Foreign Policy Blogs

An Afghan Pharmaceutical Empire?

Afghan troops target a poppy field for eradication in 2009. (Photo: isafmedia)

With the United States and NATO making plans to draw down most of their troops over the next few years, Afghanistan faces a precarious future. While the military situation has improved, insurgency continues; the government’s authority extends little beyond the capital; foreign aid accounts for 80 percent of the national budget; and the country’s principal cash crop, opium poppies, is a criminal enterprise, or rather a network of vying criminal enterprises that includes warlords, government officials, and insurgents. Afghanistan accounts for 90 percent of the world’s supply of heroin.

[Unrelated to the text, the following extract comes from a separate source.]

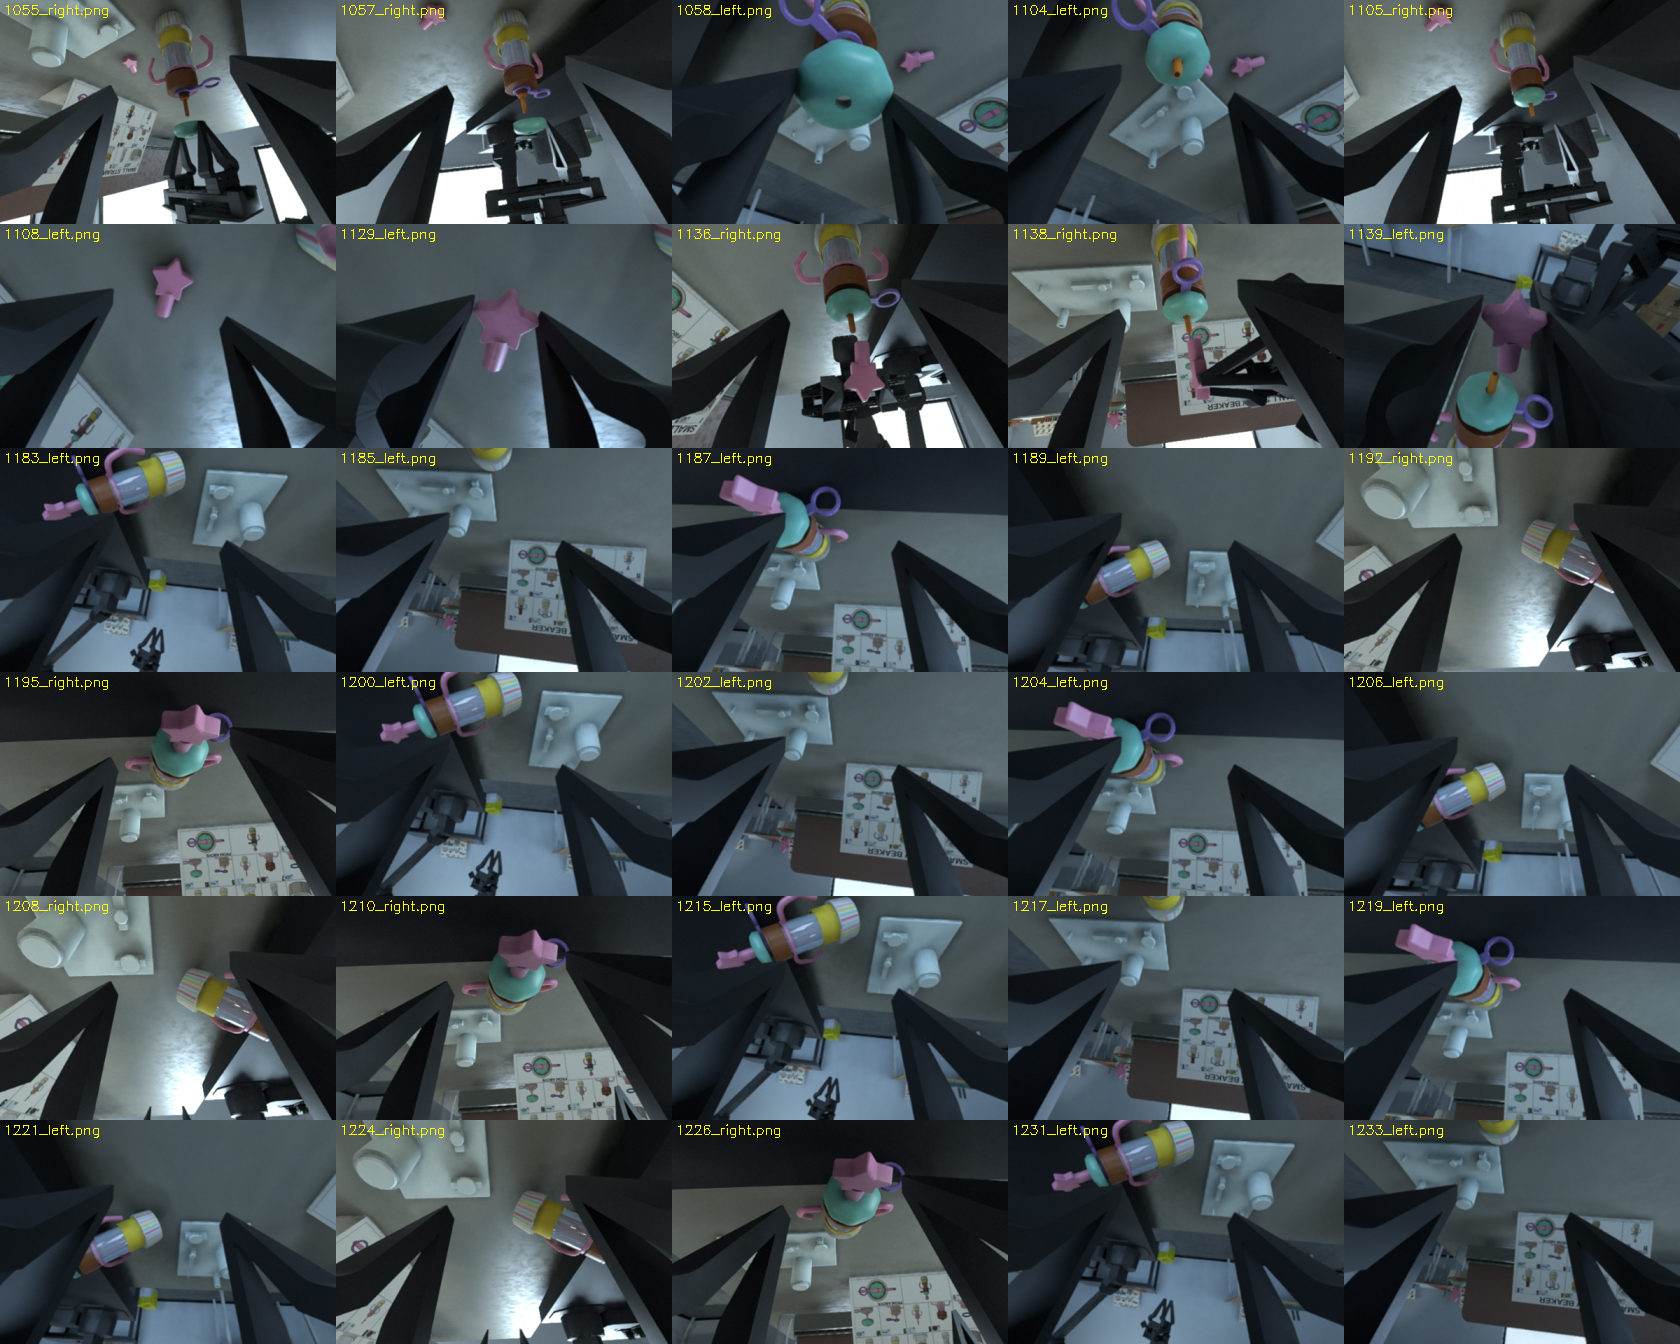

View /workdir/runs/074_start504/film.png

Production and revenues continue to increase despite efforts to eradicate poppies or to divert farmers to alternative crops.

Even when ineffective, Government eradication efforts have the perverse effect of generating resentment among the poppy growers, who are concentrated in southern Taliban strongholds, such as Helmand and Kandahar. Meanwhile, the Taliban, who sought to eradicate poppy cultivation when they were in charge, have now established themselves as the protectors of peasants whose livelihood depends on income from poppies. Thus, the poppy economy tends to strengthen political support for the insurgency in certain key areas.

Writing in U.S. News & World Report, Vartan Gregorian, president of the Carnegie Corporation of New York, a philanthropic foundation, proposes turning that last liability into an asset. He cites a proposal put forward in 2005 by the Senlis Council (now, the International Council for Security and Development). The objective is to redirect the same farming activity into a legal route through village-based licensing and production of pharmaceutical morphine. Similar programs, supported by the United States, have succeeded in places like India and Turkey (although presumably on a different scale). The plan could lay a viable and legal basis for economic development and provide affordable pain-relieving drugs for developing countries. Gregorian notes that 80 percent of the world’s people currently have no access to morphine.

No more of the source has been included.